A Sermon For The Damned: Ethel Cain Live At Eventim Apollo

The evening opened with rising experimental shoegaze/rock band 9million, whose set carved a paradoxical prelude to what was to come. Bathed in crimson light and submerged in distortion, they wove glitchy beats with ghostly vocal loops.

Their sound struck as somewhere between heavy rock and industrial lament. Tracks like ‘When the Kissing Had to Stop’ and ‘Shapeshifting’ pulsed through the space, reverberating against the ornate walls of the venue. It felt less like a warm-up and more like an invocation or a digital exorcism, preparing the crowd for Ethel Cain’s arrival. By the time their final song dissolved into static, the audience was already suspended in a dreamlike unease, perfectly primed for what followed.

When Ethel Cain emerged from the shadows of the intimate Eventim Apollo stage, the room shifted into something closer to a chapel than a concert hall. For an hour prior, a tall cross statue held its gait right in the centre of the stage, just where the light would hit if this were really in a church. The lighting (soft and harrowing, bleeding in dusky hues of red and blue) painted her in silhouette, her band tucked in near-darkness behind her. What followed wasn’t a performance in the traditional sense, but a slow, immersive descent into the world of ‘Preacher’s Daughter’. What immediately sprang to mind was a Southern Gothic sermon where beauty and terror coexist in uneasy harmony.

Cain began the set with ‘Willougby’s Theme’, the audience’s silence rising like smoke through the vast hall. There was no dramatic entrance. It was completely without spectacle. Halfway through she appeared; still, composed, and almost spectral. Her restraint was mesmerising. Through much of the evening she remained quietly to herself, swaying gently as she delivered lines that felt more like confession than performance. Cheers lifted the roof as ‘Janie’ and ‘Fuck Me Eyes’ were introduced, as this meant Ethel Cain would finally begin singing. When she murmured “It was ugly, like what they all did to me / And they did to me what I wouldn’t do to anyone”, during ‘Nettles’, the audience fell into a reverent hush.

The lighting throughout was moody and unrelenting, as if a character in itself. During ‘Waco, Texas’, the stage glowed with a bruised amber haze, as if the ghost of a sunset hung just out of reach. Incorporating ‘House in Nebraska’ into the outro, the performance felt like remembering harder times through rose tinted glasses. Cain’s voice, cavernous and trembling, filled every inch of the venue. It was in these quieter moments that her storytelling reached its most devastating power. You could feel the crowd hold their breath, suspended in her world where love and loss blur into the same aching memory.

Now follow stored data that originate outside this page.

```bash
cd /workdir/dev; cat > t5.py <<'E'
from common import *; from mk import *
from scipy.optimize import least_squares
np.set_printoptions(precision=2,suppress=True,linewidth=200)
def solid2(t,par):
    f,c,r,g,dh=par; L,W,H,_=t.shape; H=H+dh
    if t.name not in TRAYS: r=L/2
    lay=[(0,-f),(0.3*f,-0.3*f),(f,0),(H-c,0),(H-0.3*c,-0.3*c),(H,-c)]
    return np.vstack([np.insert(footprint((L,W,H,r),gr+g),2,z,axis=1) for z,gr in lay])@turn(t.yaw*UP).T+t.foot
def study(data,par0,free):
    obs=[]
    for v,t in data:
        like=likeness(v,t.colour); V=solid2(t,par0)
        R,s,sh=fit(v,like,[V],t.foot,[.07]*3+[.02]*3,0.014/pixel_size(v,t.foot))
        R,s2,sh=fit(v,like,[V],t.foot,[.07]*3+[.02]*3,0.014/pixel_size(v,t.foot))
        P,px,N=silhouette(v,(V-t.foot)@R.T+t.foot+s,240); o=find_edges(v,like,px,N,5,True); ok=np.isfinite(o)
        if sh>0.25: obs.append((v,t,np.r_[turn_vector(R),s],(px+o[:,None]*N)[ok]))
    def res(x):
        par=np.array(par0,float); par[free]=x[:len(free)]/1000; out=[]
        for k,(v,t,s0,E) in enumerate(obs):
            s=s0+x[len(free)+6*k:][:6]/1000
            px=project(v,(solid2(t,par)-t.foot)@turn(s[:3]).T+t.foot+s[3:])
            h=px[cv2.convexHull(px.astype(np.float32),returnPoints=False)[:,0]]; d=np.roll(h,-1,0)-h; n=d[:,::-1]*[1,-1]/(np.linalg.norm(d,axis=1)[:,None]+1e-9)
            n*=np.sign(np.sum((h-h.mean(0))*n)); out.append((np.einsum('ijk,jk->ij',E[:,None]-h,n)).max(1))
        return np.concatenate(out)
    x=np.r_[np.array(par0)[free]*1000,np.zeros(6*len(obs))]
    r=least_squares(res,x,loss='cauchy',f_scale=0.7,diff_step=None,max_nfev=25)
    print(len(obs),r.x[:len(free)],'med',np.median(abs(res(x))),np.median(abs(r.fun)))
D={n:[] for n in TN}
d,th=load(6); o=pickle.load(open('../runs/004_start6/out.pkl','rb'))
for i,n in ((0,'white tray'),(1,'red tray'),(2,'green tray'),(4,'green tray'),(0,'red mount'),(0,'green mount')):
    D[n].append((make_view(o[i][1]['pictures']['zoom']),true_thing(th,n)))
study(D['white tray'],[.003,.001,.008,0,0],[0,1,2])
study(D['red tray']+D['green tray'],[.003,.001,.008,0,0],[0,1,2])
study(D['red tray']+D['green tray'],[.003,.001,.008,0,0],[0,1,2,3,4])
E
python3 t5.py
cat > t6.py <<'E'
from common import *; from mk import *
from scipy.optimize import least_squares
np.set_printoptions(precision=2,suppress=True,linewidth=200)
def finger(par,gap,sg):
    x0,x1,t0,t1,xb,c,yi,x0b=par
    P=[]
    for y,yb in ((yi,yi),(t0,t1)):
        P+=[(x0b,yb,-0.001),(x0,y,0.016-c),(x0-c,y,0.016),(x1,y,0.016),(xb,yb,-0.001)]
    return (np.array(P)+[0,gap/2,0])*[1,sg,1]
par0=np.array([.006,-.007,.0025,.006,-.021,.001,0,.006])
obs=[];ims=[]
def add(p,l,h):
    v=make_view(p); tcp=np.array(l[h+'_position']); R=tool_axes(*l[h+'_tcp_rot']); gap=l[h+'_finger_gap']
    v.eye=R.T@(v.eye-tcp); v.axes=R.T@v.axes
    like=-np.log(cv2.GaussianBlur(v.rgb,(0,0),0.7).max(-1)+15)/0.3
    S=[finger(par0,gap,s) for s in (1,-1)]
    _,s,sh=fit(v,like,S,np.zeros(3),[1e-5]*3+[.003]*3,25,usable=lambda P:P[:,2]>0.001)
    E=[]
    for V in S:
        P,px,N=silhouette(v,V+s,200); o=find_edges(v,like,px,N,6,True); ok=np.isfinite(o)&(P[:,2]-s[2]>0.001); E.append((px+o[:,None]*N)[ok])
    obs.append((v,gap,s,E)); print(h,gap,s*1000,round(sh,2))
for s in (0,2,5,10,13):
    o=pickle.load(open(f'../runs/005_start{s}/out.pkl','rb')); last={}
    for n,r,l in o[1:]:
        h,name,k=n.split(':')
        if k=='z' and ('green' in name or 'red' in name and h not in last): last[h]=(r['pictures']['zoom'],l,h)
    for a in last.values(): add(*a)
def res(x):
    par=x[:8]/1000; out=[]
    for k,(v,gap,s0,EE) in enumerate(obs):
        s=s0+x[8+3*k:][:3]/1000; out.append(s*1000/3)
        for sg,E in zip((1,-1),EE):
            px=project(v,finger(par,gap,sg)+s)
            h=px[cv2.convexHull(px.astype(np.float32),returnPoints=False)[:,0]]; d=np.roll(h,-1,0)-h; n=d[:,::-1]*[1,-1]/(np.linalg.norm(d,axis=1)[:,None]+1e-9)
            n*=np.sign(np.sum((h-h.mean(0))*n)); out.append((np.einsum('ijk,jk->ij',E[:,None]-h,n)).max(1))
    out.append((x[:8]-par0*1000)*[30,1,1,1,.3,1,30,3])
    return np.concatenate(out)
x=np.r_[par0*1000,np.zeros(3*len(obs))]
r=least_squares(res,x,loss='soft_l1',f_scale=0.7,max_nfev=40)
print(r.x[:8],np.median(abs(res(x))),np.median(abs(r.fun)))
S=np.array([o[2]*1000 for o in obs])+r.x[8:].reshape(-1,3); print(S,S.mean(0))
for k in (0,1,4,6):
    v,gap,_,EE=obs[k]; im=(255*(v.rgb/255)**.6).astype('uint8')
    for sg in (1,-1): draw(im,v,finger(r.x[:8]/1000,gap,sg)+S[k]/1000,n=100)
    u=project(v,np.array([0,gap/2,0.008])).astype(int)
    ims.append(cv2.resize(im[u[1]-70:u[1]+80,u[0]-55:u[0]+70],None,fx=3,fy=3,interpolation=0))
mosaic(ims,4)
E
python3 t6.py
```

There was a fragile intensity in the air, broken only when reality intruded. Several fans fainted during the show, possibly due to a combination of heat, emotion, and the sheer spiritual weight of the night. Each time, Cain stopped mid-song to call for help. Though it meant she had to skip multiple outros during the set, her concern was immediate and unfeigned. She didn’t express irritation or distance; instead, she watched closely until each person was safely attended to, before quietly resuming where she left off. It was a small, human act that spoke volumes about her empathy and composure amid chaos.

It wasn’t until the final stretch that Cain began to loosen her reserve. During ‘Crush’, she looked out into the crowd for more than a few fleeting seconds, smiling faintly as fans sang every word back to her: “I owe you a black eye and two kisses, tell me when you wanna come and get ‘em”. This lyric landed like a prayer and a warning, echoing through the Apollo’s vaulted ceiling, louder than anything else heard that night. By the time she reached ‘American Teenager’, the atmosphere had shifted entirely. The ending was no longer haunting, but communal, her devotees swaying with arms outstretched as if in collective absolution.

If the beginning of the night felt like a funeral, the ending felt like resurrection. The cheers that followed her extended outro were thunderous. This felt not only in adoration, but gratitude. In that moment, she wasn’t the preacher’s daughter or the tragic myth she embodies in her songs. She was simply Hayden, an artist who had turned trauma and faith into transcendence.

Ethel Cain’s show was not designed for spectacle. It was slow, deliberate, and achingly human. Each note seemed to linger in the air long after it ended, an echo of something divine and broken. The Eventim Apollo has never felt so intimate, or so haunted.